Fui muito feliz. Pode acreditar. Quando a mulher é como eu, mansa, boa de cama, apaixonada e jeitosinha, consegue tudo. Nunca enchi o saco dele por ciúmes. Ele era tão bonito! Porque outras mulheres não o haviam de querer?
O senhor não precisa ver na papelada não, basta me olhar pra perceber que o tempo não foi gentil comigo. Mas o Lando, quanto mais velho mais bonito e desejável, a mulherada assanhada atrás (e na frente, em cima e embaixo, se me perdoa a brincadeira numa hora grave dessas). Mas, o senhor sabe, nunca me preocupei, porque ele sempre voltava pra casa, pra mim.

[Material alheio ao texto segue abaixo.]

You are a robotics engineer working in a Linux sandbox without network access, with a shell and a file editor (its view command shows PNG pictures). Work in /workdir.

Sempre? Sim, até que uma noite, no bar, uma mulher, nem era das mais bonitas não, chegou, foi direto pro Lando, e, sexy demais, apagou o cigarro no nosso cinzeiro. Silenciosamente, ele se levantou e seguiu-a porta afora, sem sequer virar para trás.
Fiquei ali, a olhar fixamente os restos dos três cigarros num cinzeiro onde só deveria haver dois. E nesse momento eu soube que, dessa vez, Lando não voltaria. Fui para casa aos pedaços, me desfazendo como fumaça ao vento.
Semanas depois ele veio dizer que tava na hora de ter outras experiências, ainda era um homem novo, a mulher que eu vira estava grávida dele… Eu nada disse. Ajudei-o a empacotar as coisas – coisas que eu havia comprado ao preço da minha alma - e dei o maço de seus cigarros prediletos.
O resto o senhor sabe, polícia sabe tudo. Minha Tia Jurema tava certa – embora eu continue não acreditando nesse negócio de cartas. Meu destino se ligou às cinzas. Às cinzas cheias da ricina que coloquei no cigarro dele.
História livremente baseada numa canção antiga,
Three cigarretes in an ashtray, gravação de Patsy Cline (vídeo com legendas)
Comentários
Esse texto precisa ser letra de música!
Vc sabe ficar inspirada, né? Esses crimes de amor me matam!
Adorei vê-la contando, num depoimento. Meio bizarro, meio desesperador, mas ela ter uma plateia é, com certeza, a cereja do bolo.
História diferente, ingredientes diferentes. Adorei a linguagem "declaração de amor e de culpa". Muito bacana!
Mesmo quando você troca a hemorragia pelo veneno.
Obrigada aos dois, pela leitura e comentários!